Stefania Mosca: Una escritura color de oro

Cuando Gonzalo Ramírez levantó el cuerpo caído de Stefania Mosca camino a su siembra  yo vi como si ella volara, lo sentí. ¿Por qué ocurrió tan pronto ese derribo, justo cuando mi amiga perfeccionaba su lucidez de ensayista y su imaginario, esa prosa donde los personajes que viven de lo real divagan entre persistir y saberse vencidos mientras la vida los trata con rudeza y con maltrato, reunidos allá afuera, en sus espacios de acoso cotidiano, solos o en lo difícil de persistir siempre con tropiezos , con soliloquios y mal encuentros, en cualquier lugar visible de ciudad y vacíos logrado con aguzados trazos donde el ayer los junta y los desconoce, sin conseguir entenderse, inexpresivos o agobiados por una realidad de confinamiento y de desalojo, inventados por una anécdota que el tiempo espera para desfigurarlos durante sus confidencias, no sabemos cuándo, en este instante, nunca, como en la desmemoria o el olvido, actores en un mundo de aguzados rasgos,  hecho con trazos de perfección y de estados de almas?

Cada vez que leemos su obra, las novelas, el relato y asistimos a un escenario  circense de pequeño mundo, de seres cotidianos y banales, o nos colma su lucidez de ensayista, su voz de protesta frente a lo inane y su loa ante la ilusión y la esperanza, afanosa siempre en mostrar aquello que nos realiza y nos asuela.

Anduvimos juntos en sus ficciones y sus meditaciones, fuimos con ella responsables de sobrevivir a la mediocridad y a la pequeñez en procura de conseguir la realización de un ensueño, el del arte de la irrealidad y el raciocinio. Pudo concluir el muy cuidado resultado de sus insomnios, esa labor incansable suya de narradora y de intérprete de la escritura ajena y lectora de nuestro acaecer. No quisimos nunca que ocurriera su derribo, como esa vez en que el mal la  mordiera, a los 51 años, un martes, un martes insoportable.
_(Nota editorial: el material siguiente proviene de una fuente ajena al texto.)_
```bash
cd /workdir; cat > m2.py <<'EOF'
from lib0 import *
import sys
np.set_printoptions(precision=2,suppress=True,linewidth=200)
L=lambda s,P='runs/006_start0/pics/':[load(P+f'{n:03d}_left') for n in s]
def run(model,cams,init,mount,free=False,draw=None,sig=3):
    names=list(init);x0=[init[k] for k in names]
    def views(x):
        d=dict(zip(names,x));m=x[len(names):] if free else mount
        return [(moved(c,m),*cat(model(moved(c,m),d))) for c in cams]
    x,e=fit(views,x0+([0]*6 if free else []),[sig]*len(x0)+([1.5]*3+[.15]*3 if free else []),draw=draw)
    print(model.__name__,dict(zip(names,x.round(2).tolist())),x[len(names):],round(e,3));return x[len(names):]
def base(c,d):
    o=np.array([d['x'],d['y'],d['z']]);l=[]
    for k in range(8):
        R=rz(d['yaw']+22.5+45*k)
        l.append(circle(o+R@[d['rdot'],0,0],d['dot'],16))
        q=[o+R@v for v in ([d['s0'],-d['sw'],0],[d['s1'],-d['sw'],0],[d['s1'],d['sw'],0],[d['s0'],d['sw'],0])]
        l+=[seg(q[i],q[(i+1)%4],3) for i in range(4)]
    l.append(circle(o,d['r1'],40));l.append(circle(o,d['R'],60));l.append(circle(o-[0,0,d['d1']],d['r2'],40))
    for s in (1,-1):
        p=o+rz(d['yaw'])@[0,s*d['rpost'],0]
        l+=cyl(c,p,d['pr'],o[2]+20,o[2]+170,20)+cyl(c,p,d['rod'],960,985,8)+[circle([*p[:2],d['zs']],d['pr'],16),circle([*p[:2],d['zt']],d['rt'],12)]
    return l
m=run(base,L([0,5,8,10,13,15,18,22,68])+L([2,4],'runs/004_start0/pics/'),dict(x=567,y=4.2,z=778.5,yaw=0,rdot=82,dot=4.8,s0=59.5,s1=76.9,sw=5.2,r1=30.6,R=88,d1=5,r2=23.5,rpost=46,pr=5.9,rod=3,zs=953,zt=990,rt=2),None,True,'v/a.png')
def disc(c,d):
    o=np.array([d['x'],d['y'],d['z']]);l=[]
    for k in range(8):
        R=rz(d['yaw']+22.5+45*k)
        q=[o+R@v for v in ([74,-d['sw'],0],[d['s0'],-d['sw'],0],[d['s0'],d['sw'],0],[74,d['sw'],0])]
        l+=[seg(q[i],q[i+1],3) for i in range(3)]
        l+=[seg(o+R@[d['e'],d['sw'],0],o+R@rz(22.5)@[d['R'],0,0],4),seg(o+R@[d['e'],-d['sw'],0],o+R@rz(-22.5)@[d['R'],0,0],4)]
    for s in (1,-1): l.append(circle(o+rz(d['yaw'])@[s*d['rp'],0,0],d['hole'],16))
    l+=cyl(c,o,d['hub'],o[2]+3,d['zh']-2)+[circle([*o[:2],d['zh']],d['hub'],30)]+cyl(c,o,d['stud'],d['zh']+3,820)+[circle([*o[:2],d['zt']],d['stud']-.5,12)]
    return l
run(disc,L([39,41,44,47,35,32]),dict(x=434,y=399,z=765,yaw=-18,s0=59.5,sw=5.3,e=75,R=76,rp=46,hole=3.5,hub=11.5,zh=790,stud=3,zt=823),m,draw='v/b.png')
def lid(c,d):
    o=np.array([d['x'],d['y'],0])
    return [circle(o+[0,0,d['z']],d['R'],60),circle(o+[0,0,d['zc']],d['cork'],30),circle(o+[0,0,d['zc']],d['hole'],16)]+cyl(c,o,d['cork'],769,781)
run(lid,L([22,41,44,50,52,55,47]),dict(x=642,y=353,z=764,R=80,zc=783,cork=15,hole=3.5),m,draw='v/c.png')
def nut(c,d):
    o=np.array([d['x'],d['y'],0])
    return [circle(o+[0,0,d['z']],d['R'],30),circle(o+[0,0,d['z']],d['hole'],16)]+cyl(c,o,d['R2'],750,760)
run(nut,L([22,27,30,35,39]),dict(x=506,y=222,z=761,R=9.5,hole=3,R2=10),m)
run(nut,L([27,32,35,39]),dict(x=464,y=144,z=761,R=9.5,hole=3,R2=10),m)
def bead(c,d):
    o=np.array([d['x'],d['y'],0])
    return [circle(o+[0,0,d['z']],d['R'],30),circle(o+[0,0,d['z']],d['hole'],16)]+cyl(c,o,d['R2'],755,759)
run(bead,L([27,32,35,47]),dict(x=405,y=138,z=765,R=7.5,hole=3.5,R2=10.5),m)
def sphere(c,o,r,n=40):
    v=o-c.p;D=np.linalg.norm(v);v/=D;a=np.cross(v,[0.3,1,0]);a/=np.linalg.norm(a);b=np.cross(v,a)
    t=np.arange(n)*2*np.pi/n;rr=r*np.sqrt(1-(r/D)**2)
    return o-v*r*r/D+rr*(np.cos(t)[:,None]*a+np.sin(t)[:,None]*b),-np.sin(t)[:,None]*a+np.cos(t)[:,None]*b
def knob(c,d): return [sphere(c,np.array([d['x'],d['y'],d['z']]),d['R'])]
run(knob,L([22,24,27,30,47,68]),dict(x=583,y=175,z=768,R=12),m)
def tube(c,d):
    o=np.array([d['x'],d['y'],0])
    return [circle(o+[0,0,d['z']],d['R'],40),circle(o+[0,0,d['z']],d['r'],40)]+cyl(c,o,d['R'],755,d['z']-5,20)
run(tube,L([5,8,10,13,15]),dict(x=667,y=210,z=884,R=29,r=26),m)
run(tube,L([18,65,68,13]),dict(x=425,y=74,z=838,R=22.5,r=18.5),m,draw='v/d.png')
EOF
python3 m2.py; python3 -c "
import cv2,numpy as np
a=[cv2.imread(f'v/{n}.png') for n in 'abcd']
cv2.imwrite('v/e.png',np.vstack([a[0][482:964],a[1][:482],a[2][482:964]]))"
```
No le bastó su paso por la academia, su aislamiento de escritora: fue a buscar al país que se abraza a su destino común, el de la utopía realizable o posible, lugar de iguales, de justicia y rescate de un negado derecho a la redención social.

Hoy, que es marzo, ocurrió esa caída suya que nos enluta, pero nos sosiega el lenitivo de Ingeborg Bachmann, la novelista y poeta austríaca, la amada del lastimado Paul Celan, cuando nos advierte que todo lo que cae tiene alas. Ahí, en lo más elevado, persiste así, levantada, la nostalgia por Stefania Mosca, su ser, el regalo de su ars, muy vivos, como todo lo eterno.